If this is confusing, then hire a competent CPA for a few hundred bucks to help you.
posted by camworld at 9:48 AM on November 24, 2009

I worked for several years reviewing credit reports and never ever saw a IRS payment plan reflected on any of the reports. I would go with no, I won't show however I agree with 1. pull your own and 2. there is nothing wrong with paying the IRS.
posted by 3dd at 10:16 AM on November 24, 2009

I used to routinely run credit checks on prospective employees and the only situation in which a debt to the IRS would make me hesitate would be if the employee was being considered for a tax preparation or other accounting-related job -- if you can't keep your own taxes straight, I would be hesitant to put you in charge of my company's financial recordkeeping and calculations.

For any non-financial positions, I wouldn't care.

Most people despise the IRS and will give you the benefit of the doubt if you have any trouble with them. The smaller the business, the more likely they are to despise the IRS.
posted by Jacqueline at 12:28 PM on November 24, 2009

I've owed the IRS twice (just paid them off last month!) and it has never showed up on my credit. I've had a 4 month payment plan and a year payment plan. Are you writing them a check for $X every month, or have they taken action like wage garnishing and selling your assets?

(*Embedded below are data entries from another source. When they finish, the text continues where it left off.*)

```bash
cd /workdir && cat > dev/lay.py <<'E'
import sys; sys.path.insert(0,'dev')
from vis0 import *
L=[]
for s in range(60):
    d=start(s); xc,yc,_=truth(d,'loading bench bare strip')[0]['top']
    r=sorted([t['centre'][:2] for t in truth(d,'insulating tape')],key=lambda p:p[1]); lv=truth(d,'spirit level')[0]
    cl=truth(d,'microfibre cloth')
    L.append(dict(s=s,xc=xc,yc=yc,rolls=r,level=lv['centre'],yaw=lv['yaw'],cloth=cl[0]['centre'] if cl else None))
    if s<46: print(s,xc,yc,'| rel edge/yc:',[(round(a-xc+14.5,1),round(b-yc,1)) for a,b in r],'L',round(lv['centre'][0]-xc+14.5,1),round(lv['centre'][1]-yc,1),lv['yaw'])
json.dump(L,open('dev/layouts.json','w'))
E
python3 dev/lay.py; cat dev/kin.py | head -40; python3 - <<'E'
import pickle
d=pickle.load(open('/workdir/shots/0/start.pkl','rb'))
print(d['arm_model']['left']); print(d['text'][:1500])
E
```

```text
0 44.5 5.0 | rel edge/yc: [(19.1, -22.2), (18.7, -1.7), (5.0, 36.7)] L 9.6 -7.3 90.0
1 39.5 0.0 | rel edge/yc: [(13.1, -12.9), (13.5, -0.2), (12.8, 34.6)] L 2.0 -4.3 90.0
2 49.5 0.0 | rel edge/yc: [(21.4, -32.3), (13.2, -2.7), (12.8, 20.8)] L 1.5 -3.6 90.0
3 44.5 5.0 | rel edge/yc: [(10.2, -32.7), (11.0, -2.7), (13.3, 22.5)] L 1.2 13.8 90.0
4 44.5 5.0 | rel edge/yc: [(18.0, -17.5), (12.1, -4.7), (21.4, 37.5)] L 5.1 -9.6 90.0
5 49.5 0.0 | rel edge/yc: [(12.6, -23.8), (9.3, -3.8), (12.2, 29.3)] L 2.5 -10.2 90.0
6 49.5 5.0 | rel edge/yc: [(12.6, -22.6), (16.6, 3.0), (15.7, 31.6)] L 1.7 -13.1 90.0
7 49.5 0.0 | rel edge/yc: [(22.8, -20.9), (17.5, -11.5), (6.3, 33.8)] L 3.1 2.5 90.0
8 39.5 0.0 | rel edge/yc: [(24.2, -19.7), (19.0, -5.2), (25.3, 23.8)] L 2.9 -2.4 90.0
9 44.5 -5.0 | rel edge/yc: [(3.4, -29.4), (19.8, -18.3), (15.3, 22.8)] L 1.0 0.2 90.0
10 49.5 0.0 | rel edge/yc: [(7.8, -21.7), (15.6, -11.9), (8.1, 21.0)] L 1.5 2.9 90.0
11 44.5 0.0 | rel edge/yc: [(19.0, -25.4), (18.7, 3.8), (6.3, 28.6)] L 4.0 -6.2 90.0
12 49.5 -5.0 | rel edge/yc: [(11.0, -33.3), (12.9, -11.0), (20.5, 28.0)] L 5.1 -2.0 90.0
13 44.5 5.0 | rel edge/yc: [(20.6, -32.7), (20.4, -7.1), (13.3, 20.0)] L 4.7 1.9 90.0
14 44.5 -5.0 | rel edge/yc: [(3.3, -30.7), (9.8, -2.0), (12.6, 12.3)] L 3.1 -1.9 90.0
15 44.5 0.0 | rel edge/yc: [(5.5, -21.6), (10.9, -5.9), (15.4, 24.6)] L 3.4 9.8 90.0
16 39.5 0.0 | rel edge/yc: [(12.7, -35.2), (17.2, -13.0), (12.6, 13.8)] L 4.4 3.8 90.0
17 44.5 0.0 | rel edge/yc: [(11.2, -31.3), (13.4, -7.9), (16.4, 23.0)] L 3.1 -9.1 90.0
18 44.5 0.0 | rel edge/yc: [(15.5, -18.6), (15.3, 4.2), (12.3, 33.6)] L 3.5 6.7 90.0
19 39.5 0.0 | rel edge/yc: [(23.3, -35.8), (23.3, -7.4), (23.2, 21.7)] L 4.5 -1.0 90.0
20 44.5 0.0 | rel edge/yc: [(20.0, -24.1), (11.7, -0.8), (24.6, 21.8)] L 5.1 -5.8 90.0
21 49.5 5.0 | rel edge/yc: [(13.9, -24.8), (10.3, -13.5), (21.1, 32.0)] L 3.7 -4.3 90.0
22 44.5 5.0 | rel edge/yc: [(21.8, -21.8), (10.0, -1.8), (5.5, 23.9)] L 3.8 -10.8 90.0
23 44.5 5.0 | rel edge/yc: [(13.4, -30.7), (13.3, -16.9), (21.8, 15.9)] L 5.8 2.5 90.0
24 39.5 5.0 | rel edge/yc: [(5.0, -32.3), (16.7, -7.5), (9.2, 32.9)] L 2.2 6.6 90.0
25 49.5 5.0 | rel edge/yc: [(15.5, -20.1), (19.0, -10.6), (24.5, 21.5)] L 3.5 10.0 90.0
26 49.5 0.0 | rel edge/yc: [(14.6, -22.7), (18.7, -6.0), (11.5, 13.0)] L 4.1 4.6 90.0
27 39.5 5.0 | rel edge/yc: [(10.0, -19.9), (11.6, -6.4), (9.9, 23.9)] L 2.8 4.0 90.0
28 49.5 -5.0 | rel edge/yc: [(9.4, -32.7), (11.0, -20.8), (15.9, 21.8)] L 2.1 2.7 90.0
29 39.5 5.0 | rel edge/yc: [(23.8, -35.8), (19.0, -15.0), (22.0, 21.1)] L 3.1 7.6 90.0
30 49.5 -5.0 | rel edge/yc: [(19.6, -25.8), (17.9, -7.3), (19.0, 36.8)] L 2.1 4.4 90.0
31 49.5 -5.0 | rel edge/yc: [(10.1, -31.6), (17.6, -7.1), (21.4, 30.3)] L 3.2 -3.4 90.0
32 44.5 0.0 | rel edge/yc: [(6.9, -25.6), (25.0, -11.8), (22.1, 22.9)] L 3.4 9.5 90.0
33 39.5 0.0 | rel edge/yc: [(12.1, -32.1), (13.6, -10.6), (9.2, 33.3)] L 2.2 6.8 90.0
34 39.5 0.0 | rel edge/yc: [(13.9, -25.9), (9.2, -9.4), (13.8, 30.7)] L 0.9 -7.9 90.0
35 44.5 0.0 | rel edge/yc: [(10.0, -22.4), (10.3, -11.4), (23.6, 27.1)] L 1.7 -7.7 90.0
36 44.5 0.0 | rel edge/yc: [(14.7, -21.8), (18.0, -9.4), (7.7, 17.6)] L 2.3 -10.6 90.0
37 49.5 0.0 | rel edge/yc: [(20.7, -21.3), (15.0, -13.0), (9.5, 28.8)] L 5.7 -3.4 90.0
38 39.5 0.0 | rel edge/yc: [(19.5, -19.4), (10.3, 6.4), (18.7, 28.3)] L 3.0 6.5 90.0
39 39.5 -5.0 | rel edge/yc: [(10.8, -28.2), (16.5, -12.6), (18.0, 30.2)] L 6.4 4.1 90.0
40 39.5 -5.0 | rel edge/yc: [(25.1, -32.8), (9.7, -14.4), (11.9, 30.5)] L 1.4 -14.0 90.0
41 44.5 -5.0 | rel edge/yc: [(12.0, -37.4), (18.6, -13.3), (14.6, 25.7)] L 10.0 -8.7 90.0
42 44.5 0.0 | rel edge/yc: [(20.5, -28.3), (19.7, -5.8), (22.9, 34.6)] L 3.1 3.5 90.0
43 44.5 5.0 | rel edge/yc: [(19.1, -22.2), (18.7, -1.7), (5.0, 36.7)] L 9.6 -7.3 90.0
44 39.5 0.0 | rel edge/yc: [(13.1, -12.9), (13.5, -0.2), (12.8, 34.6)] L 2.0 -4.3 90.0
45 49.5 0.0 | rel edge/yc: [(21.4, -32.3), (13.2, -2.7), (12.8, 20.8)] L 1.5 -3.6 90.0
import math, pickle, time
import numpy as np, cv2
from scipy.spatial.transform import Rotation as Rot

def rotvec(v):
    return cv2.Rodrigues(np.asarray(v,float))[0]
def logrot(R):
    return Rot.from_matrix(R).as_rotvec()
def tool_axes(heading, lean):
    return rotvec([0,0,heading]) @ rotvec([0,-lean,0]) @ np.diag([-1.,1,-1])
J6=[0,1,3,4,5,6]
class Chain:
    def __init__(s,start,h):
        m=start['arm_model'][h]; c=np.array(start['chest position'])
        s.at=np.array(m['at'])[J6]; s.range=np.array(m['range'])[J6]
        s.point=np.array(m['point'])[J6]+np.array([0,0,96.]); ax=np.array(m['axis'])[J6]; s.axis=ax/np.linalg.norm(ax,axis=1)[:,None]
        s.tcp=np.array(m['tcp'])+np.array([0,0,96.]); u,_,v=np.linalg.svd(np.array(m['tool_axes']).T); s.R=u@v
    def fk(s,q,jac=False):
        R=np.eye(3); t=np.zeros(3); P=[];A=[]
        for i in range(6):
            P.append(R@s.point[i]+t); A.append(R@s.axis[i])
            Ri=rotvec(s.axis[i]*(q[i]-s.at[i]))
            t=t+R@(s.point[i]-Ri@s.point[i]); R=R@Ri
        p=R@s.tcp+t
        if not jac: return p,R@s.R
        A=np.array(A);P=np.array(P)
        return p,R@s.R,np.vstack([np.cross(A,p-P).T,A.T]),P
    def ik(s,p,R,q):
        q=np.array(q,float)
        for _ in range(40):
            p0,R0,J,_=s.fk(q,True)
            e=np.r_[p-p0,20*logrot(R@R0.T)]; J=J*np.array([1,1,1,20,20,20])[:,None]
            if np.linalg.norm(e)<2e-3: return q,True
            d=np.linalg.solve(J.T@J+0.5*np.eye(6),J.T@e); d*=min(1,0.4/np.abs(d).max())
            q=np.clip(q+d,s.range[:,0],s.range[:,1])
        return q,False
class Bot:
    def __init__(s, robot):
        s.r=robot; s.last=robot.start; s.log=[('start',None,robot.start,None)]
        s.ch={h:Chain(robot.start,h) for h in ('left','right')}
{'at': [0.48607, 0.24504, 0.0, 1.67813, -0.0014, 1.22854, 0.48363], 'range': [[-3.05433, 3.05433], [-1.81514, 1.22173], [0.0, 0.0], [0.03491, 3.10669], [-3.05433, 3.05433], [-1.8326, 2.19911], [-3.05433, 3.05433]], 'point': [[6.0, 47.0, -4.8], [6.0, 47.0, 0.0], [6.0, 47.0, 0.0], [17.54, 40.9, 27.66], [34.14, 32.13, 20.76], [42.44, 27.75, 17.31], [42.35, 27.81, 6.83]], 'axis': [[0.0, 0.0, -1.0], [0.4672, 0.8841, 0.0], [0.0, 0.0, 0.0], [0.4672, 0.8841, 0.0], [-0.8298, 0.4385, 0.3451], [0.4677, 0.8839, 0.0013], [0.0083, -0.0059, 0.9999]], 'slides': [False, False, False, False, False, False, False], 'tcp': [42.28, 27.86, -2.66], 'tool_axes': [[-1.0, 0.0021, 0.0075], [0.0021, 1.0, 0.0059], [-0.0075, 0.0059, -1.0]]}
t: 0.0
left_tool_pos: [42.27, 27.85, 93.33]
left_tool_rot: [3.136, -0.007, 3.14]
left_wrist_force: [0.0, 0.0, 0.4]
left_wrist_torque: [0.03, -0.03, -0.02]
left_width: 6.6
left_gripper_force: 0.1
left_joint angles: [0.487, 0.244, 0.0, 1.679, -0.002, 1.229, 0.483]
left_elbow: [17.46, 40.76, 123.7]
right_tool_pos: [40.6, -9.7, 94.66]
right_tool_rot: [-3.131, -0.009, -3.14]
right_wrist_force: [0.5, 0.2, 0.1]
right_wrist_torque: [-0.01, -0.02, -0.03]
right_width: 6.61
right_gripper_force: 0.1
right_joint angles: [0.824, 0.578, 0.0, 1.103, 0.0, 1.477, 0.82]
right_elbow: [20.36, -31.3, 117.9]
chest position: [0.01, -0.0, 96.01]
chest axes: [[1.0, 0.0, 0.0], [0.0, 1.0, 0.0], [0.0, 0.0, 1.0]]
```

Just writing checks, you have nothing to worry about. You can't even check the balance you owe them over the phone without a pin number and a bunch of private information.
posted by caveat at 3:07 PM on November 24, 2009

Nthing that this is no big deal and almost certainly (but check! it's free!) does not show up on your credit report.

Where IRS activity does show up is when the debt is so outstanding that they hit you with a lien or garnishment. Those will definitely be red flags for employers who are looking for them (red flags). But a payment plan? There's actually a form for that, it's so common.

Now, if you intend to keep freelancing or find yourself doing it again, it's always smart to keep a running tab so you have a good idea what you're going to owe the IRS, and in fact you're supposed to be paying quarterly taxes (it's the equivalent of withholding because you aren't an employee getting a paycheck) via 1040-ES. There are of course many circumstances where there's no penalty for not filing your quarterlies, especially if your income remains within a certain range of the year before. But it's still smart to do it, as you discovered. Business owners will tell you that the wisest way to handle it is to "pay the IRS first", that is, set aside a particular savings account or at least a virtual account in your Quicken/etc. so that you don't spend it, and add 10-15% to it each time your clients pay you. That way when you file you can just write the check and be done with it. If you've done this, as well, the penalties for being off at the end of the year are small to nonexistent. It's very hard to have a big sum of cash sitting in a liquid account waiting for you to file, but it's easier if you do it four times a year and it never gets four times as large.

By the way, you can (and should!) still write off your business expenses regardless of whether you incorporate. Just make sure you use the long form Schedule C. The real advantage of write-offs for most freelancers -- who don't have inventory or even much leasing expenses -- is depreciating equipment purchases and car mileage, not to mention the popular but tricky home office deduction. In a pinch you can depreciate something like a new computer (or infamously, an SUV) all at once, although this only helps you in one particular tax year (this is a trick you might want to use if you go "just over" a tax rate threshold). Anyway, there are whole books on this.